Junction made me go an hour away for two days with someone I hate and didn’t even try to accomplish a murder.
I’m pissed, but I do wonder if it’s refreshing to be angry at someone who isn’t Malcolm for a change.
There’s a lack of depth to this anger that allows me to keep breathing, which I appreciate.
This anger is background noise. A feeling I can feel without ruining my life.
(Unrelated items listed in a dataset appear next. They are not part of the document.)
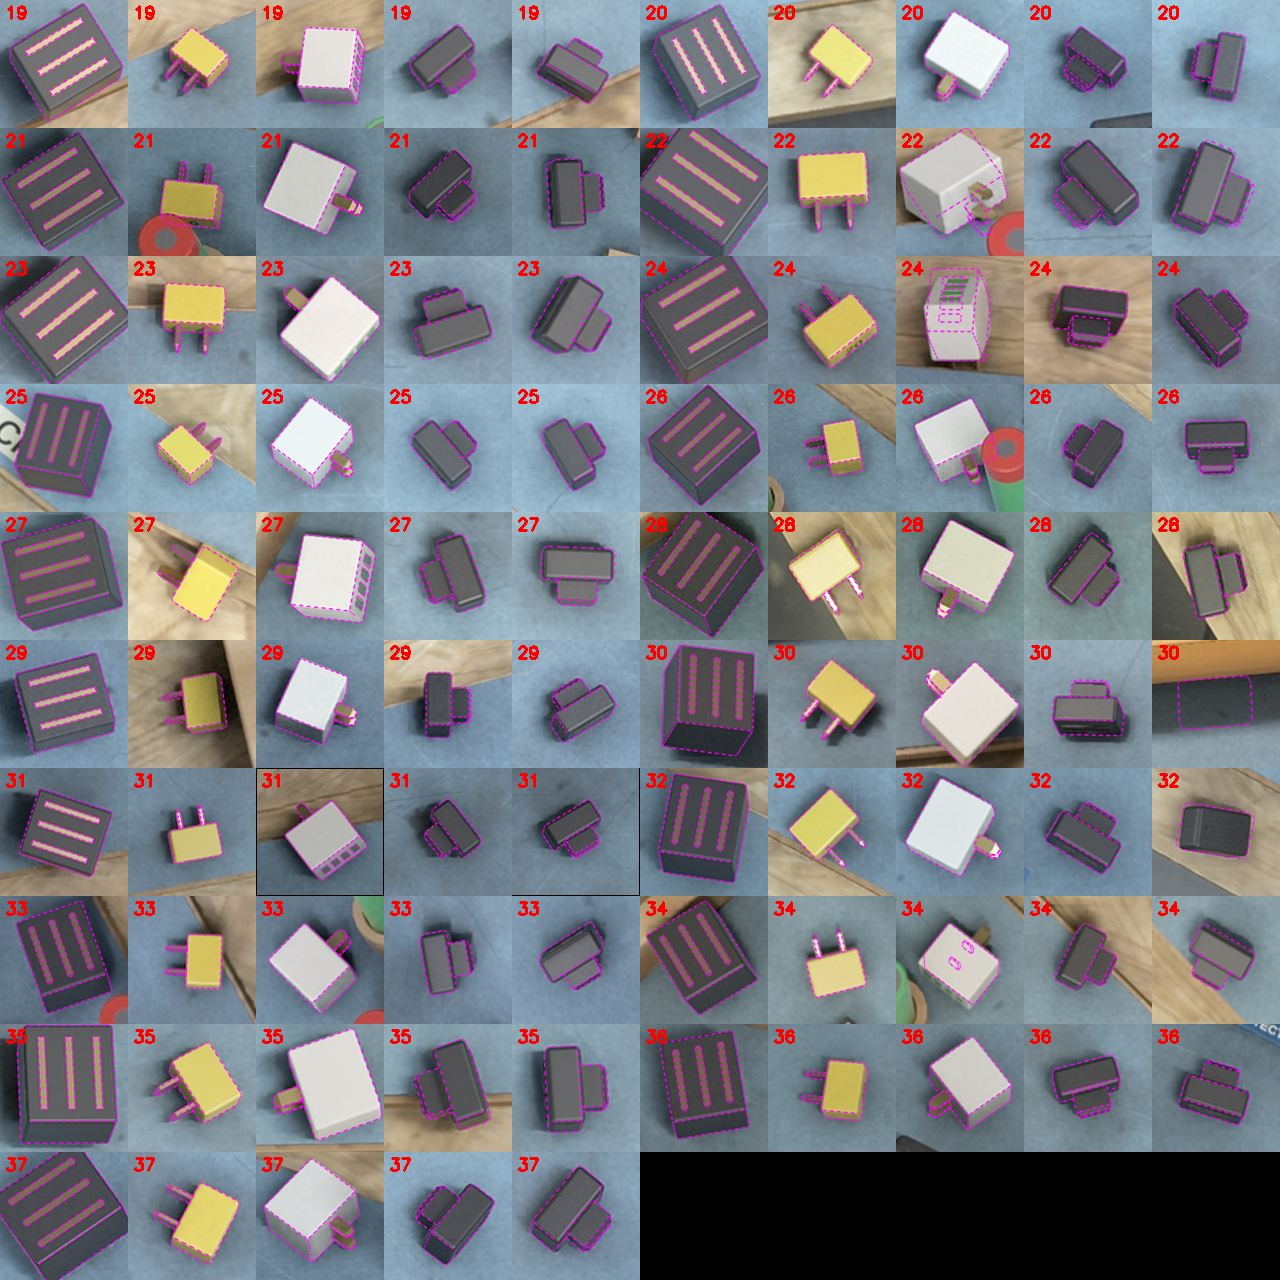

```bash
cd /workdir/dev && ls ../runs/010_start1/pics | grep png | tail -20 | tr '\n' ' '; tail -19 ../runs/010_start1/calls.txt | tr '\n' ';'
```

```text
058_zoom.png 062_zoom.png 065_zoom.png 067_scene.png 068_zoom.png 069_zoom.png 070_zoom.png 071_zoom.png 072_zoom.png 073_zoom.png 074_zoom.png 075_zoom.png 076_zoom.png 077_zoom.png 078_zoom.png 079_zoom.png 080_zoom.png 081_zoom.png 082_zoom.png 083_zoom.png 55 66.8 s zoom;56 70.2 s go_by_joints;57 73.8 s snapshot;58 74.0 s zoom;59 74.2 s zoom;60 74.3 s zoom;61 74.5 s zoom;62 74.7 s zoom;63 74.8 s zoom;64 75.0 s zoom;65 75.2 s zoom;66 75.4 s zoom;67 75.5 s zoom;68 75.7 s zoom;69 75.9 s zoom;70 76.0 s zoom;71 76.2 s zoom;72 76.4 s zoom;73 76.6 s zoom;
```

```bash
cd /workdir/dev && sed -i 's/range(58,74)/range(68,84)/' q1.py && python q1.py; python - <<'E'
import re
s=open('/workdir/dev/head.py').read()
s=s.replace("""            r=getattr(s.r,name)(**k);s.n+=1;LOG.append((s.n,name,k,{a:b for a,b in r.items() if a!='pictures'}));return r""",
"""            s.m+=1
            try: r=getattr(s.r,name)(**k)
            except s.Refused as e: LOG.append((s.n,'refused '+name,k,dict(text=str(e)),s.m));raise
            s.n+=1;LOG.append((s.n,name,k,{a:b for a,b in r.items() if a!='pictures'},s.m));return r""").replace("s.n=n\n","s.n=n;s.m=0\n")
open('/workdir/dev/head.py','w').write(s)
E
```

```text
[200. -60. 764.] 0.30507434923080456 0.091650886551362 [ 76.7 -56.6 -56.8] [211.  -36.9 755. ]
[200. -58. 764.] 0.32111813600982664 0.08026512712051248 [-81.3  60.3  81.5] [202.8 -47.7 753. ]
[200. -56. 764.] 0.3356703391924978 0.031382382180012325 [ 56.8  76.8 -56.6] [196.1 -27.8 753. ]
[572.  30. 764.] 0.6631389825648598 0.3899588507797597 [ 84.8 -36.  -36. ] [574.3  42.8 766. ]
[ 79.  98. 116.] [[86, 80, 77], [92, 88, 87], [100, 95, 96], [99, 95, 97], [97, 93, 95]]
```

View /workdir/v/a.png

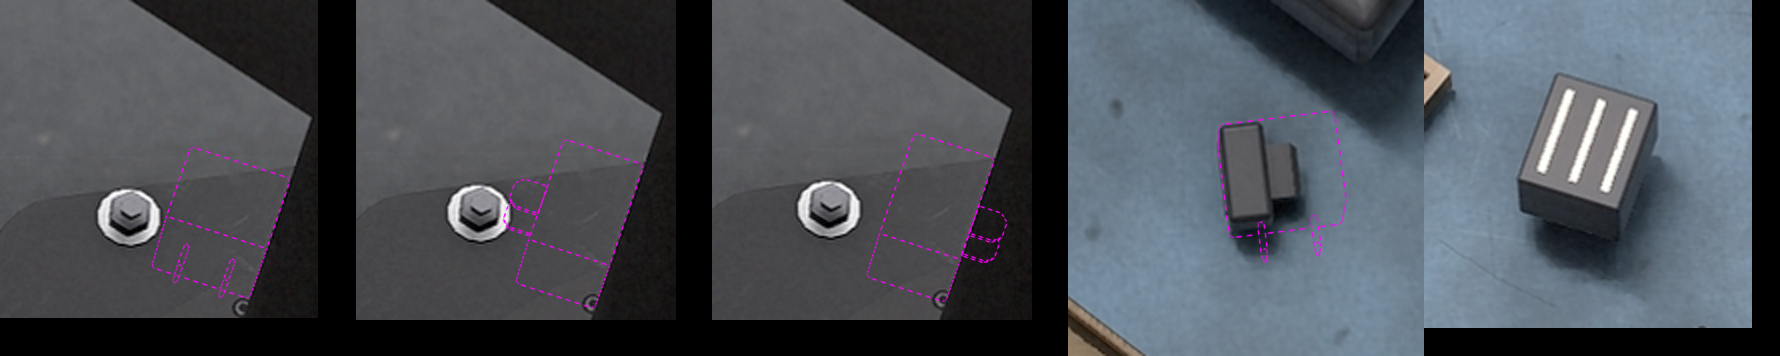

It’s not pleasant, but it’s not all-consuming.
I can stand here in Malcolm’s office and let it simmer without being in physical pain.
“Cello,” Malcolm murmurs, thumb caressing his lip. “A single haunting cello.” His eyes cut off his computer, to me. “I think that’s what I’d like for Ivy’s Flag Day ball’s music.”
I take note. “Understood, sir.”
Malcolm’s brows dip, disapproval as rampant on his face as it might be on a neglected puppy’s. “Please call me crow, sweet dove. We’re a couple, aren’t we? In the budding stages of love?”
The shudder that rocks my core isn’t paying me any kindnesses, but I can’t exactly argue.
We are a couple. After what I did, and with the proof of it beneath the slim black scarf around Malcolm’s neck right this second, we need to be a couple.
A freaky, weird couple. The kind of couple others don’t understand.
We need to be the kind of couple that doesn’t make sense to normal people.
We need to be anything but normal to be believable.
Which you’d think would be easier for someone like me—but it isn’t.
Words constricting in my throat, I say, “My…apologies. Crow.”
He smiles, radiant and mildly evil. Setting his elbow on his desk, he rests his chin in his palm. “Which do you prefer—blue or gold?”
“Blue or gold for what?”
“Your dress.” He scans the dress I’m currently wearing—it’s a gossamer lace that billows around me, loose and gauzy and white. “I’d like to get it custom ordered while we have time.”
My heart stumbles at the very idea of wearing something other than white. Cleanliness aside, I’m convinced something bad will happen if I break the pattern now. In my brain, I know the anxiety can’t be grounded in reality, but it’s still there. It’s there, and…
A thought occurs to me.
I say, “No.”
Malcolm’s smile mellows as his brows rise. With a darkening undertone, he repeats, “…no?”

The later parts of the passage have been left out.